Cary has teamed with North Carolina State University to test new irrigation control devices on residential lawns. The test will last 18 months.

“We always struggle with how to set the sprinkler. Is it too much or too little? And there (were) some new technologies, and we wanted to give it a try,” said Mark Polizzi.

Garry Grabow, an assistant professor at N.C. State, dug up the family’s yard and installed a soil moisture sensor four inches deep in the ground.

“(The sensors) are kind of new to the southeast, especially to North Carolina,” Grabow said.

The sensors transmit to a monitor that attaches to the sprinkler control system, which will prohibit or turn off irrigation if it’s too wet.

“It’s sort of like having a rain switch in your soil,” Grabow said.
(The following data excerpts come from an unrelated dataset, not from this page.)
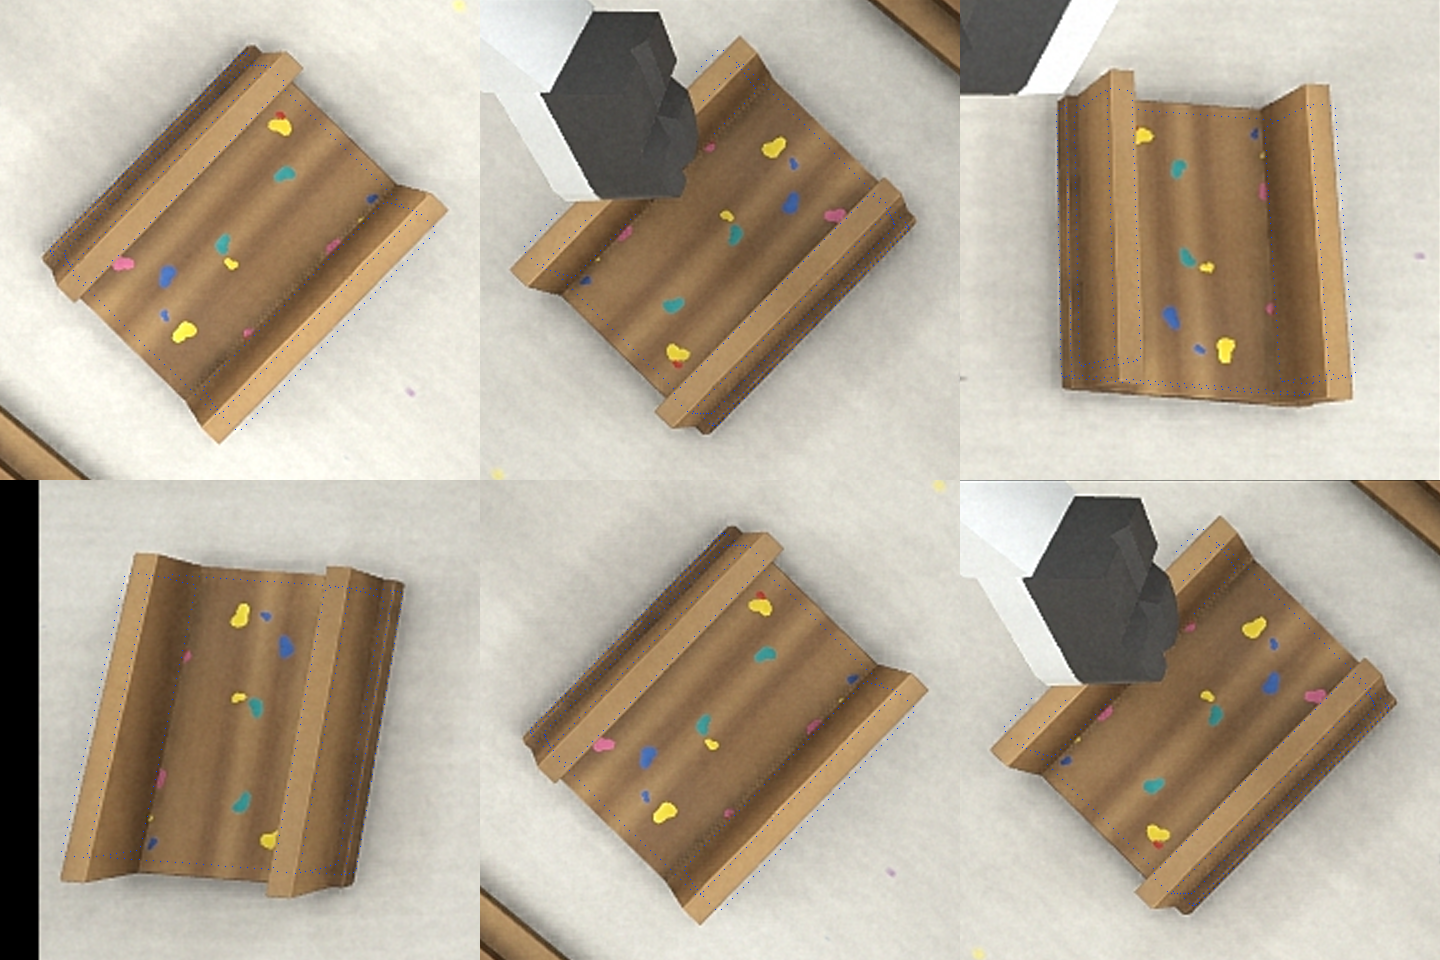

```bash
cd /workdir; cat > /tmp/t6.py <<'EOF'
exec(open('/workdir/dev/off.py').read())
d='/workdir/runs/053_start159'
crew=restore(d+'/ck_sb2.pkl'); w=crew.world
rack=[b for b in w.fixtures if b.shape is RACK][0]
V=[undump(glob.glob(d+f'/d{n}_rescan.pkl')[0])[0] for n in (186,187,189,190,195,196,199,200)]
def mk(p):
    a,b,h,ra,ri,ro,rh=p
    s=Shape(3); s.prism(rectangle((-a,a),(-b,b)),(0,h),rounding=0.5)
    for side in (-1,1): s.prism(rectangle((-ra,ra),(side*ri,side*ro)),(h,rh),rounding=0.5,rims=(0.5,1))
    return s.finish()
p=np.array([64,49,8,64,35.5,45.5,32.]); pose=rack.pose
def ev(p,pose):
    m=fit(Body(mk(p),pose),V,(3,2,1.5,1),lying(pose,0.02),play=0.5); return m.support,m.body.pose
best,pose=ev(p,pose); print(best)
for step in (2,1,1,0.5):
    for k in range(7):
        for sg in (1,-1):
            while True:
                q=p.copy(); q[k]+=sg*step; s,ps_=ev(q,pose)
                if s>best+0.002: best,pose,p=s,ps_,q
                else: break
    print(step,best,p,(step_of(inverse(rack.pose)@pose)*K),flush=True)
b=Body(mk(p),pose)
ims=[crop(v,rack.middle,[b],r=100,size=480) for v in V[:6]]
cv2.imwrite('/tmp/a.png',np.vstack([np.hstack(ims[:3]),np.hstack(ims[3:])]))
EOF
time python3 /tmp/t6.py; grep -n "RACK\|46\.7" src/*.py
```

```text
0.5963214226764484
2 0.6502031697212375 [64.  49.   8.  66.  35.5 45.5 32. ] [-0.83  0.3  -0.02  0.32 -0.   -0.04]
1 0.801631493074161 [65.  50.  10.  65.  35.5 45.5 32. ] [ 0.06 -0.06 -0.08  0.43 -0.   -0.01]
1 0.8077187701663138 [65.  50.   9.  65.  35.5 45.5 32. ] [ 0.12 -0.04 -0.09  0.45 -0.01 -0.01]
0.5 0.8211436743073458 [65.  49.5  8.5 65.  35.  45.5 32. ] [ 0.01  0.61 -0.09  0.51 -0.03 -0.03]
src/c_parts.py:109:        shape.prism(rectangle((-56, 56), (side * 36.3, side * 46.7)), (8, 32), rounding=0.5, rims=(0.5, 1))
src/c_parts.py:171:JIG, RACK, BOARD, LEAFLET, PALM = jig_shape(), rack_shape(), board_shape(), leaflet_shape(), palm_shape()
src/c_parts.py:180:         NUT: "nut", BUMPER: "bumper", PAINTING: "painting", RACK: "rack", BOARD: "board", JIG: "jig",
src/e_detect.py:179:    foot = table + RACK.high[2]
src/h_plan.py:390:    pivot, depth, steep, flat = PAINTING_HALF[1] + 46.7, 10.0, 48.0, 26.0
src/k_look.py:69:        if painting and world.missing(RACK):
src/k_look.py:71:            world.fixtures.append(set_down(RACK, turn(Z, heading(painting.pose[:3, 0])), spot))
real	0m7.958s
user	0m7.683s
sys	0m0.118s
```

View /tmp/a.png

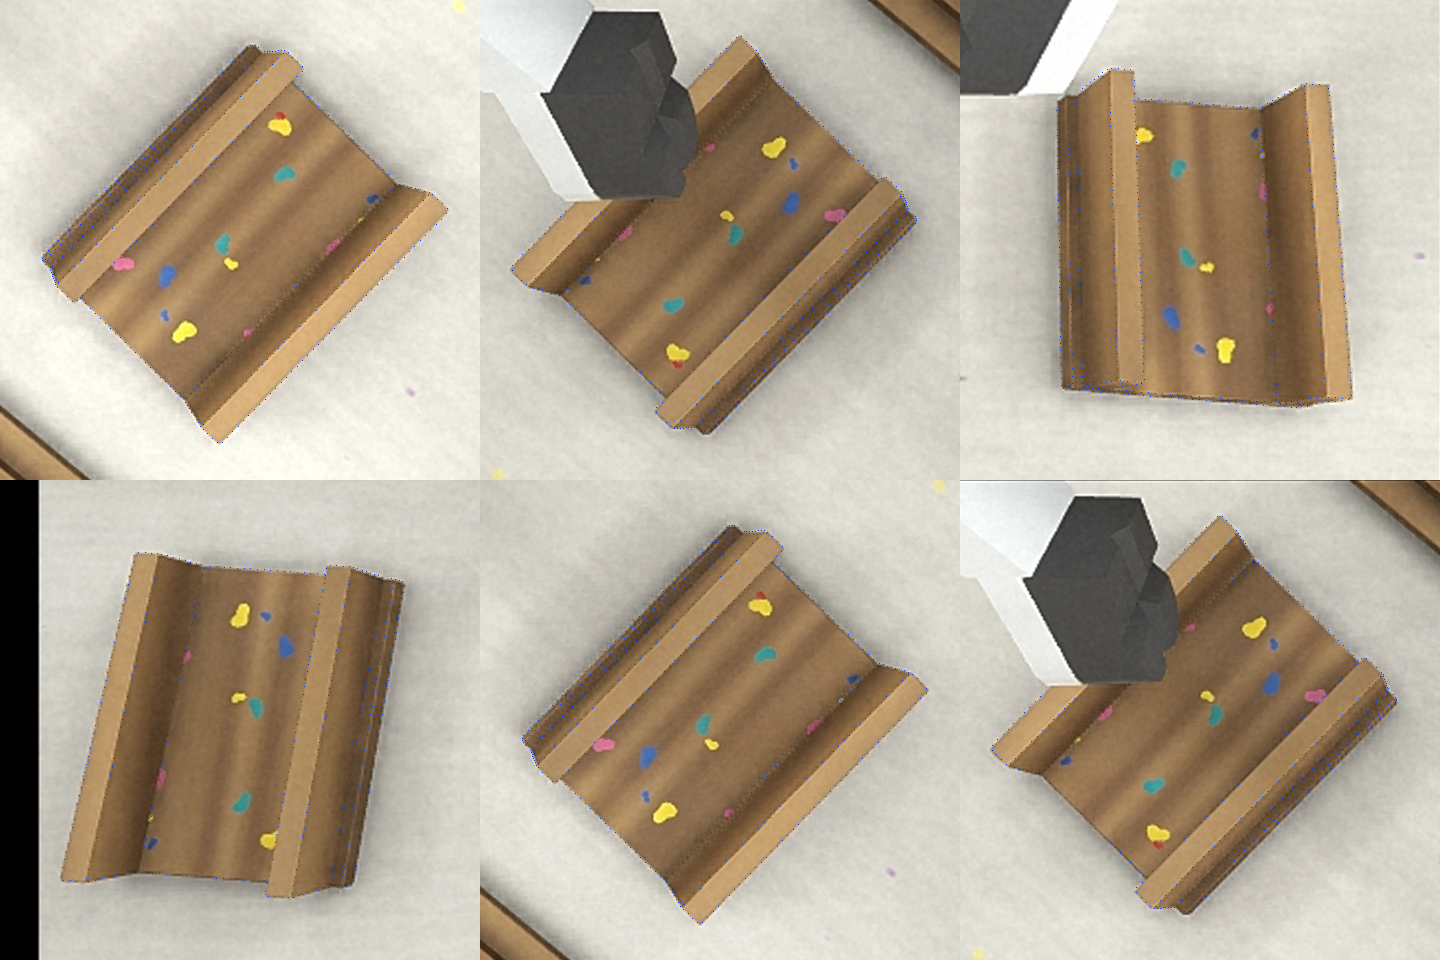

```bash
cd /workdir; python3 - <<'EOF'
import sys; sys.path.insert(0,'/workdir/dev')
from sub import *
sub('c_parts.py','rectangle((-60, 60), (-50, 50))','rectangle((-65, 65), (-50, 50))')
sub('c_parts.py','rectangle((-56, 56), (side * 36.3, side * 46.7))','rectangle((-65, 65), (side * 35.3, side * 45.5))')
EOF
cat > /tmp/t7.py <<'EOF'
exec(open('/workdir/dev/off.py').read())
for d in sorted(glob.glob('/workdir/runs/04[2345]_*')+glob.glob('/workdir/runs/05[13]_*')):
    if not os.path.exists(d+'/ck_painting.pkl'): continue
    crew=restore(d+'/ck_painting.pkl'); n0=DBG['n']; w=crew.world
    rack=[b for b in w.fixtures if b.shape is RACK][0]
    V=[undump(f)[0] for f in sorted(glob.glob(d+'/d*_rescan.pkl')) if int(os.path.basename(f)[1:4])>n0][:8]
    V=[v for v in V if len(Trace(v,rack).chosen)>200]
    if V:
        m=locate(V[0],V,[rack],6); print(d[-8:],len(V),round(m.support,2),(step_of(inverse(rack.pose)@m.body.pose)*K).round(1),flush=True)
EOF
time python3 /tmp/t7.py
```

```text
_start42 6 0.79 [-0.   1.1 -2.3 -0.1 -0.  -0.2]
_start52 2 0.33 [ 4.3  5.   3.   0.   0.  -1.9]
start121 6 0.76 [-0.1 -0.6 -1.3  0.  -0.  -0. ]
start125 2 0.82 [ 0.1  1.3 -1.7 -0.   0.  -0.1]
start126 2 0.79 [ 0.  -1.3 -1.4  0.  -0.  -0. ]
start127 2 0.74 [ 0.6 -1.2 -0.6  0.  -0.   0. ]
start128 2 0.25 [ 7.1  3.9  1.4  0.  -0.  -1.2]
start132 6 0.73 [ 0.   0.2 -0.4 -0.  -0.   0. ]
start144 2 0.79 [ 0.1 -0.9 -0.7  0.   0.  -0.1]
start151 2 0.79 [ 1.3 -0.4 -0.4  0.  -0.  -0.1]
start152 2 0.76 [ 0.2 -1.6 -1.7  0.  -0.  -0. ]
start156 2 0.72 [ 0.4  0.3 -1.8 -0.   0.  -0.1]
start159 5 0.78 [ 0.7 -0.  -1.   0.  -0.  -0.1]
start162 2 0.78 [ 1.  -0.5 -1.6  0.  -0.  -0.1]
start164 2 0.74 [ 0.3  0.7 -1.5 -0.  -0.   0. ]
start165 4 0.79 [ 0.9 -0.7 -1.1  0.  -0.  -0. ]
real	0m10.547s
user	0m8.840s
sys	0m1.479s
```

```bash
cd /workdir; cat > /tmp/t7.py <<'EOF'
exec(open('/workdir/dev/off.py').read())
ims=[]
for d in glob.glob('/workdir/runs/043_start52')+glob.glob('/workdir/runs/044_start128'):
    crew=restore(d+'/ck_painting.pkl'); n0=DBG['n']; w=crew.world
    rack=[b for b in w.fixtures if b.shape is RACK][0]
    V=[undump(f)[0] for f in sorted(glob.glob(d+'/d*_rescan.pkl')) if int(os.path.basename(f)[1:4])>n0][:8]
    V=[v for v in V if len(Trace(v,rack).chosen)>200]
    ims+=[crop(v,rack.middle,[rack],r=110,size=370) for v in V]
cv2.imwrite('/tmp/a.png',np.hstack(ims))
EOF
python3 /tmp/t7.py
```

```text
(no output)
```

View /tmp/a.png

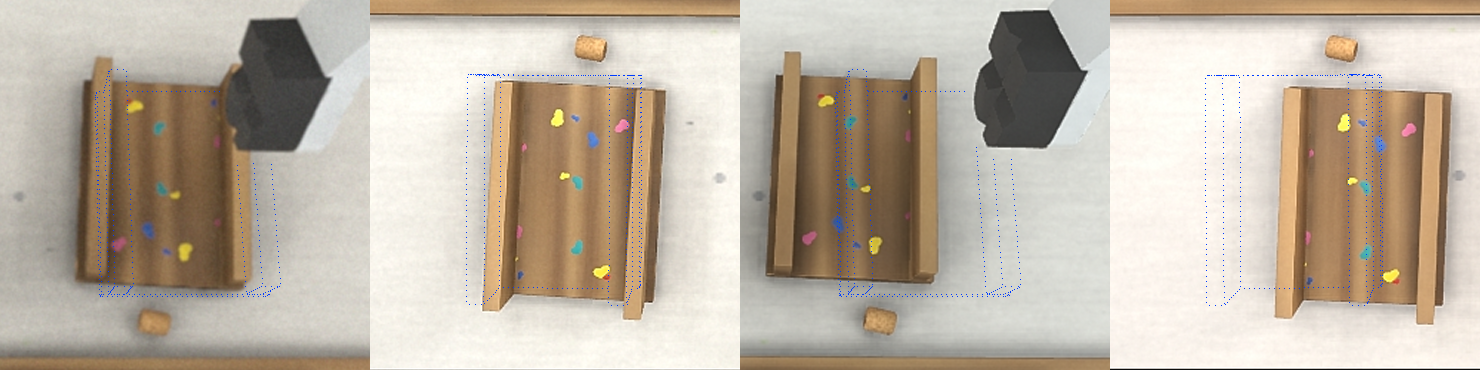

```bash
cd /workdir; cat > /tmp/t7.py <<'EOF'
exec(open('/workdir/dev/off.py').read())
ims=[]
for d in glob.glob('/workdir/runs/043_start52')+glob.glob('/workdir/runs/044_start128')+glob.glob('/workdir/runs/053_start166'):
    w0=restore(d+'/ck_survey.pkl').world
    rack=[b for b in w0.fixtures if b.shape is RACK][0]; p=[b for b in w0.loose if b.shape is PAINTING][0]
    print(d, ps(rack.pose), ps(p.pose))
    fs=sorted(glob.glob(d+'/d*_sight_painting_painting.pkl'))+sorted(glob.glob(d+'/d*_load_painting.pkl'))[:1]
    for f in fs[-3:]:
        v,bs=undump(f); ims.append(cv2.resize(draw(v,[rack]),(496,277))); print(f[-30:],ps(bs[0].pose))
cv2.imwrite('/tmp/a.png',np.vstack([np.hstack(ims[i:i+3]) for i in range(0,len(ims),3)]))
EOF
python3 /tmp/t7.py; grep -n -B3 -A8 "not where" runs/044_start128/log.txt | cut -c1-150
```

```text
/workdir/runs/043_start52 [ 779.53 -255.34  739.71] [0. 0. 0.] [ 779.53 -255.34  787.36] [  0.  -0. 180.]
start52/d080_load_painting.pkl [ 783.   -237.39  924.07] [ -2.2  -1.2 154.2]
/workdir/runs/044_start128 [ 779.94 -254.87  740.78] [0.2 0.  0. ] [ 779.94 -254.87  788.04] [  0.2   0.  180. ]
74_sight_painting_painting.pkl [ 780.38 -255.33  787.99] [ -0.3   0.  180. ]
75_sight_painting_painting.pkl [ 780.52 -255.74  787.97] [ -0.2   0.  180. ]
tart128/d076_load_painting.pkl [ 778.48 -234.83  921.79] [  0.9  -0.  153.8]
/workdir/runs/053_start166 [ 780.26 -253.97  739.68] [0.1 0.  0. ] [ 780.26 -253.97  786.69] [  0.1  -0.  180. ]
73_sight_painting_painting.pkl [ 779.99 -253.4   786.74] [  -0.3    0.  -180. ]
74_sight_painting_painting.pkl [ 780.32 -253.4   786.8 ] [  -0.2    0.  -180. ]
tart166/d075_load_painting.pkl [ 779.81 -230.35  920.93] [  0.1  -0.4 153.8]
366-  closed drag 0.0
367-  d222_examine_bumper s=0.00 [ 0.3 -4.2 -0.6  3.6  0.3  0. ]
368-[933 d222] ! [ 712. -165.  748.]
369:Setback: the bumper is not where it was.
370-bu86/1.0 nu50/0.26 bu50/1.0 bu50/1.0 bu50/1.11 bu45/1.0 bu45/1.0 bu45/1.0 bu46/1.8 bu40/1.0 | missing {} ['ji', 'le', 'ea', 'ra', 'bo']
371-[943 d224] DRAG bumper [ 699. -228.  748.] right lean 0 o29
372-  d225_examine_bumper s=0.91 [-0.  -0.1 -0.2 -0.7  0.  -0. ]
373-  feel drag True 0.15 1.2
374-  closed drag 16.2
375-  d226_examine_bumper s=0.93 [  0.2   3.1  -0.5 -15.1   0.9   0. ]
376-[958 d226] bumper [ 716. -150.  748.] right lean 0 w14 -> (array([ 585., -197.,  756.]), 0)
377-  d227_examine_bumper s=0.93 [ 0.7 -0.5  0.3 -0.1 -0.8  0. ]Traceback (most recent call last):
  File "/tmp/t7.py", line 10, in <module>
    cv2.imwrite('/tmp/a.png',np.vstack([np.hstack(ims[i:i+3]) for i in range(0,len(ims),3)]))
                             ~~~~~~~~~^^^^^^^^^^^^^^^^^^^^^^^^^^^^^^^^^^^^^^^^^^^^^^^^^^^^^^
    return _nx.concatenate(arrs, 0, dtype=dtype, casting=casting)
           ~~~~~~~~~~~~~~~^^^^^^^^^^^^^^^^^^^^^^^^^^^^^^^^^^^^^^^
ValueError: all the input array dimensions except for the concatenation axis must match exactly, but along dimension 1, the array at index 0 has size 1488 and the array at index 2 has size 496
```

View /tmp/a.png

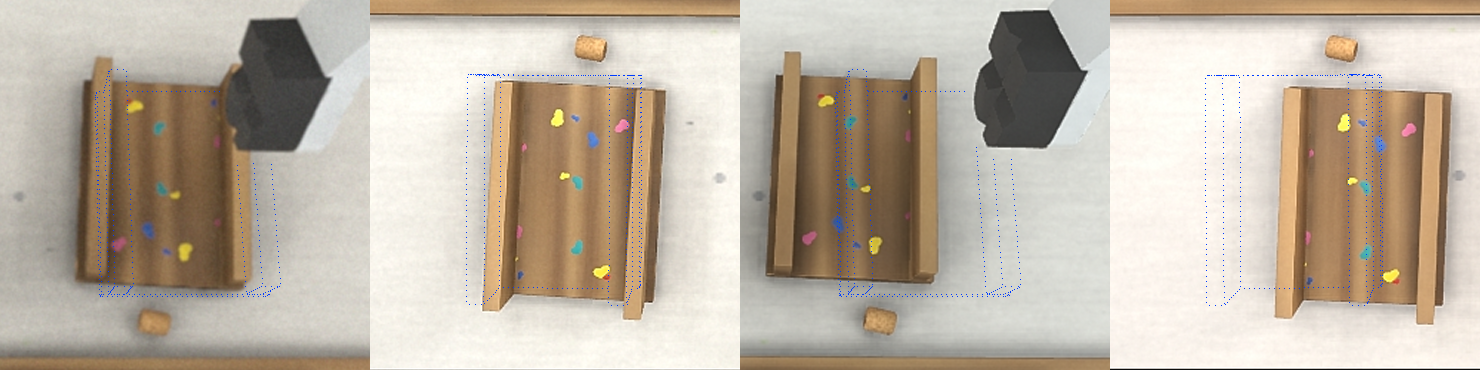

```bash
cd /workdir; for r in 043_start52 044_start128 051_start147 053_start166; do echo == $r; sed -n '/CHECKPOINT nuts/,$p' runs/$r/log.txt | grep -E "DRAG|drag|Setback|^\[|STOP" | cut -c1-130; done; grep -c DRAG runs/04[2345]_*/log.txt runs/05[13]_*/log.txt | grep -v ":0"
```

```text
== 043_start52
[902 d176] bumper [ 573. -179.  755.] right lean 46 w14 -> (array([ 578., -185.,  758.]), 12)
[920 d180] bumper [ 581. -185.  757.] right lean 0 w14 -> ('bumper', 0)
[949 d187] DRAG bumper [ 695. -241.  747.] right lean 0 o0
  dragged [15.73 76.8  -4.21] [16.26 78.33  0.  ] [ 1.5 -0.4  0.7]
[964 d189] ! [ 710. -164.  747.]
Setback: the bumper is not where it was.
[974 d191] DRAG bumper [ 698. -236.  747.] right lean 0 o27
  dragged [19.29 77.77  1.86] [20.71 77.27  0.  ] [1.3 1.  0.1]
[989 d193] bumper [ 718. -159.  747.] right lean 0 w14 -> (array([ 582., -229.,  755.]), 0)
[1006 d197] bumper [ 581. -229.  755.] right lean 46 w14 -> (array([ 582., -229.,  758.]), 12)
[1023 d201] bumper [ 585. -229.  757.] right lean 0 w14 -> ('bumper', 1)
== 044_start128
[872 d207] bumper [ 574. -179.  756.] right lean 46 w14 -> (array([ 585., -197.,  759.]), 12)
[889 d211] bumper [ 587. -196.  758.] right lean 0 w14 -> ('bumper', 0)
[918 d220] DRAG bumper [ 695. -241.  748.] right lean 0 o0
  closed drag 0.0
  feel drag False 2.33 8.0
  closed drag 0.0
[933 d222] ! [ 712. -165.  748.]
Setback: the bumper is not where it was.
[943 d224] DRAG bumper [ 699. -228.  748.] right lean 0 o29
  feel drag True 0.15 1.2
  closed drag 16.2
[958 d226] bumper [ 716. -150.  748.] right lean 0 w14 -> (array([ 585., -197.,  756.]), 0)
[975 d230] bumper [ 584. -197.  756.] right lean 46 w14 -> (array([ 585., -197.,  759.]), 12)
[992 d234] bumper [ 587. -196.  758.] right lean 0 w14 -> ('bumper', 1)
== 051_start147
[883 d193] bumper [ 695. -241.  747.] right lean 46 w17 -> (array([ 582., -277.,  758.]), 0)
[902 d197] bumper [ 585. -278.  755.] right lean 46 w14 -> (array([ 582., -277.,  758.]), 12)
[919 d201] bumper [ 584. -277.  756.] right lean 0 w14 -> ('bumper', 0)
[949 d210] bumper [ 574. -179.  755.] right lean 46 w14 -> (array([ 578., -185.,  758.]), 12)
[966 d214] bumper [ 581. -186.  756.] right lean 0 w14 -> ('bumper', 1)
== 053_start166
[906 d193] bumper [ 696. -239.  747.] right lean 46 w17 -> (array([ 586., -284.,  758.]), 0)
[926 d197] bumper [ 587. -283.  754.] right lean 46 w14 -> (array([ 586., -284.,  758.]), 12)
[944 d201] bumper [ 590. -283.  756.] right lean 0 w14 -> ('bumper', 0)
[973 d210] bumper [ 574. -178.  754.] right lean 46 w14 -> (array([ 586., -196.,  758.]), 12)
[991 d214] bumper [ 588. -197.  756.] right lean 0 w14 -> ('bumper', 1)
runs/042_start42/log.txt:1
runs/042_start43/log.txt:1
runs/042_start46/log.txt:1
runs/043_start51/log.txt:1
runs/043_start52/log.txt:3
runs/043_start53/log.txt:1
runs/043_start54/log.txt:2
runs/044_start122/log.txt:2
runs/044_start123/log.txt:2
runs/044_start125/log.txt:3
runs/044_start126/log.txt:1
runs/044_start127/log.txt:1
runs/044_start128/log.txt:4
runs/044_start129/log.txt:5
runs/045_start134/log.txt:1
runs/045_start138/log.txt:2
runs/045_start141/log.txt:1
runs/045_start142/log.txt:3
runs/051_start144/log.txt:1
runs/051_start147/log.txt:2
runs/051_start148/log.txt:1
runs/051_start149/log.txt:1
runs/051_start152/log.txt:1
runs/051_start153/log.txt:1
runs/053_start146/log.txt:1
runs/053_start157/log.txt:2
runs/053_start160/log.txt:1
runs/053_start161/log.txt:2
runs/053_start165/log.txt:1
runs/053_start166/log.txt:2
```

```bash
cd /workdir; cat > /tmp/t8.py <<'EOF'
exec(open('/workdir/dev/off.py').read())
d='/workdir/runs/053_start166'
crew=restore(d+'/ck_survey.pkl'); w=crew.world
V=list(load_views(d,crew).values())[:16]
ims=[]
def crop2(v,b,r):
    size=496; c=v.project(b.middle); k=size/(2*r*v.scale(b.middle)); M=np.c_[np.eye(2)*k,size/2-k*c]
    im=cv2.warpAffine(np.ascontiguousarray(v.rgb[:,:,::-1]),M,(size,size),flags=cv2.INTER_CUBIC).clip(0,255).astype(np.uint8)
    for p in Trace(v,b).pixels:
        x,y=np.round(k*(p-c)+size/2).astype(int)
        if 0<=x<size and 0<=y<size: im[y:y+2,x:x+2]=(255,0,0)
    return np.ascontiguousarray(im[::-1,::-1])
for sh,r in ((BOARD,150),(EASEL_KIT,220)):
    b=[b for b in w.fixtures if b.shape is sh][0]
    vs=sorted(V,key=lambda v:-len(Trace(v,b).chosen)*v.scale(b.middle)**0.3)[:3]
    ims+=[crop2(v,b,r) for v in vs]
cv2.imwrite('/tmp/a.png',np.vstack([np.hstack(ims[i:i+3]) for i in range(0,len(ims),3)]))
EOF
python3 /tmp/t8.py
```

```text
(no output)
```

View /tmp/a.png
Six of the study’s participants will get the moisture sensor. Six others will use a sensor device that attaches to their houses. Six others will receive education on irrigation management. The final six participants will be the control group and do what they always do.

“We’re very interested in how these technologies are going to be effective here in our soils, out weather conditions (and) in our residential settings,” said Marie Cefalo, Cary’s water conservation coordinator. “The results will help guide the direction of our water conservation program.”

If one of the devices delivers a greener lawn with less irrigation, the Town of Cary could encourage homeowners to use them, with incentives, or require their use. The town could also invest more in outreach efforts, if the education group shows better results.

“If there’s a way we can be more efficient, then it’s worth it,” said Kelly Polizzi.

Cary officials said they spent about $3,000 for the equipment to do the tests. Homeowners with the devices will be able to keep them after the 18-month study.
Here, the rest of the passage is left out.